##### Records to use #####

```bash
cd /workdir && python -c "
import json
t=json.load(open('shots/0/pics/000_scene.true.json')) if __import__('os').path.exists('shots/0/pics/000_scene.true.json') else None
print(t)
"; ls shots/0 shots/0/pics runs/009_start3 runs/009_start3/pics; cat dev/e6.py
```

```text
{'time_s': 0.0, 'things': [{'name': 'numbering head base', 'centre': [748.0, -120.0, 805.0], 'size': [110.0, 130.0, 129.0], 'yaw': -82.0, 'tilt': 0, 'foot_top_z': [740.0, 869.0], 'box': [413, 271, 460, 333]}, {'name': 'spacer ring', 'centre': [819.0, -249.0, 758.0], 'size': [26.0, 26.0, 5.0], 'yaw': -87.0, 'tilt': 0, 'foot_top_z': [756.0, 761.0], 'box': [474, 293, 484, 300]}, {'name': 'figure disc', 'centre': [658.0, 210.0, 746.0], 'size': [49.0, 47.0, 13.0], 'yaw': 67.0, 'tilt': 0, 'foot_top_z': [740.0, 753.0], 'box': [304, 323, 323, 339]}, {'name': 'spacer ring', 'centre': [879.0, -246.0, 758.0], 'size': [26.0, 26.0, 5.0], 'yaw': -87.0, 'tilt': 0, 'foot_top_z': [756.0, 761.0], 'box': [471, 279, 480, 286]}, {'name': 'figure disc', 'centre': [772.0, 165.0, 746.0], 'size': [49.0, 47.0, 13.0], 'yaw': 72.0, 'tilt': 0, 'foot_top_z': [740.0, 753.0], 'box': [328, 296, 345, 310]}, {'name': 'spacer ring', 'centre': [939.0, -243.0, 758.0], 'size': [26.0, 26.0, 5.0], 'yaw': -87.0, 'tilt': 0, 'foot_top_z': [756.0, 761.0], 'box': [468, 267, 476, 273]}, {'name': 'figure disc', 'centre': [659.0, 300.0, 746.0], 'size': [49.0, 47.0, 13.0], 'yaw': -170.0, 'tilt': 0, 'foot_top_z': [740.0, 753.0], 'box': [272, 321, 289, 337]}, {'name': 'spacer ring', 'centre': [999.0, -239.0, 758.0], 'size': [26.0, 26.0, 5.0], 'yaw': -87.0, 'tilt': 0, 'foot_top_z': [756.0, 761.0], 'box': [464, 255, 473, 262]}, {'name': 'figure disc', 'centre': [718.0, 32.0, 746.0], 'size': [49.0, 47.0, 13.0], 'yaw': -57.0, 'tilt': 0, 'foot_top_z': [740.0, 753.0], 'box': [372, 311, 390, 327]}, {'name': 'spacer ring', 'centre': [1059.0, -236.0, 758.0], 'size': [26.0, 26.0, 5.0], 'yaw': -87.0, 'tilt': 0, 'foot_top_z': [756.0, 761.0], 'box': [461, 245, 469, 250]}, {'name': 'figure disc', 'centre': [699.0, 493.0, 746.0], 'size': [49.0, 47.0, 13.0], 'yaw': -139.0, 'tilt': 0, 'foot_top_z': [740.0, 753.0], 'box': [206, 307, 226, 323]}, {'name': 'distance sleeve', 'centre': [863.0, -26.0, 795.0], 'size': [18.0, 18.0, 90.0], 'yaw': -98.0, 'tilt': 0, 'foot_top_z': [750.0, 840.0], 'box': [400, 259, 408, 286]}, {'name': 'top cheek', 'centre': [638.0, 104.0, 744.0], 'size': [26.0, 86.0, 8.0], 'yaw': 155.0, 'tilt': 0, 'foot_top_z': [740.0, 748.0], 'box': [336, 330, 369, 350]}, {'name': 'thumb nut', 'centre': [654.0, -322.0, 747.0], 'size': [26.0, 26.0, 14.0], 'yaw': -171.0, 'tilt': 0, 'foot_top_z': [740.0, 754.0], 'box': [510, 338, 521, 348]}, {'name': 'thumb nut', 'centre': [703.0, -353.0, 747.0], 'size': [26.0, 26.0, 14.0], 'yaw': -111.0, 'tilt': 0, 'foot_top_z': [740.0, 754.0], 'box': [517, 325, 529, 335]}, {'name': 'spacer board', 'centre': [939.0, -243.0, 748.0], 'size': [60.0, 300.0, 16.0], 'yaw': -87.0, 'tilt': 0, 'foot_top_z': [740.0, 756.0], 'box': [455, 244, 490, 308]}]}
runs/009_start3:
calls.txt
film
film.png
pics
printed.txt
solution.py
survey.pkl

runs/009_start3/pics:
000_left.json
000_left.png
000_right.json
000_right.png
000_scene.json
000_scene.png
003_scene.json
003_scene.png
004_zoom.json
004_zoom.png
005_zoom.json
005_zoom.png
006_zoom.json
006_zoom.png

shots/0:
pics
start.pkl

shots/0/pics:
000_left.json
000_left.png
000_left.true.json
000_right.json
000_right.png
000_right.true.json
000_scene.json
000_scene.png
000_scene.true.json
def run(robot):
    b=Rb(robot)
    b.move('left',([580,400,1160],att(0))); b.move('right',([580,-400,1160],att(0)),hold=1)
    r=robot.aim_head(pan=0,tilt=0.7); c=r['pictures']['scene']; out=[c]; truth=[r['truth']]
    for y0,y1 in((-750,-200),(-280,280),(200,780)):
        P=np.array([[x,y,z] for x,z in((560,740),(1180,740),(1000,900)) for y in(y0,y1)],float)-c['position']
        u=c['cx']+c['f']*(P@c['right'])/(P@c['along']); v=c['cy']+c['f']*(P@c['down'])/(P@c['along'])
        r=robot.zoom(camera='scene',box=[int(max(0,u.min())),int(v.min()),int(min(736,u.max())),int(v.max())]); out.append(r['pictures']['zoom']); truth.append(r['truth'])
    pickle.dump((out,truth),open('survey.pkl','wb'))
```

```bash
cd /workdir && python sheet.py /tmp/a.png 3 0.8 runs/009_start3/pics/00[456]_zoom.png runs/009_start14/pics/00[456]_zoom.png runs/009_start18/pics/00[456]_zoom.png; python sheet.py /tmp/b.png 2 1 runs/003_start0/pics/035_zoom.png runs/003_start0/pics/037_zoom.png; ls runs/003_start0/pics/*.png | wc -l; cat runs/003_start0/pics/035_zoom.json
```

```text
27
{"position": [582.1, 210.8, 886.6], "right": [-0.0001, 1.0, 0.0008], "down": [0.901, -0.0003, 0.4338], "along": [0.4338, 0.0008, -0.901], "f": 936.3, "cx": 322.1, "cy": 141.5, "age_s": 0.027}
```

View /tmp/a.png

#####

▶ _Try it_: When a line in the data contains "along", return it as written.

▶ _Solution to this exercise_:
        u=c['cx']+c['f']*(P@c['right'])/(P@c['along']); v=c['cy']+c['f']*(P@c['down'])/(P@c['along'])
{"position": [582.1, 210.8, 886.6], "right": [-0.0001, 1.0, 0.0008], "down": [0.901, -0.0003, 0.4338], "along": [0.4338, 0.0008, -0.901], "f": 936.3, "cx": 322.1, "cy": 141.5, "age_s": 0.027}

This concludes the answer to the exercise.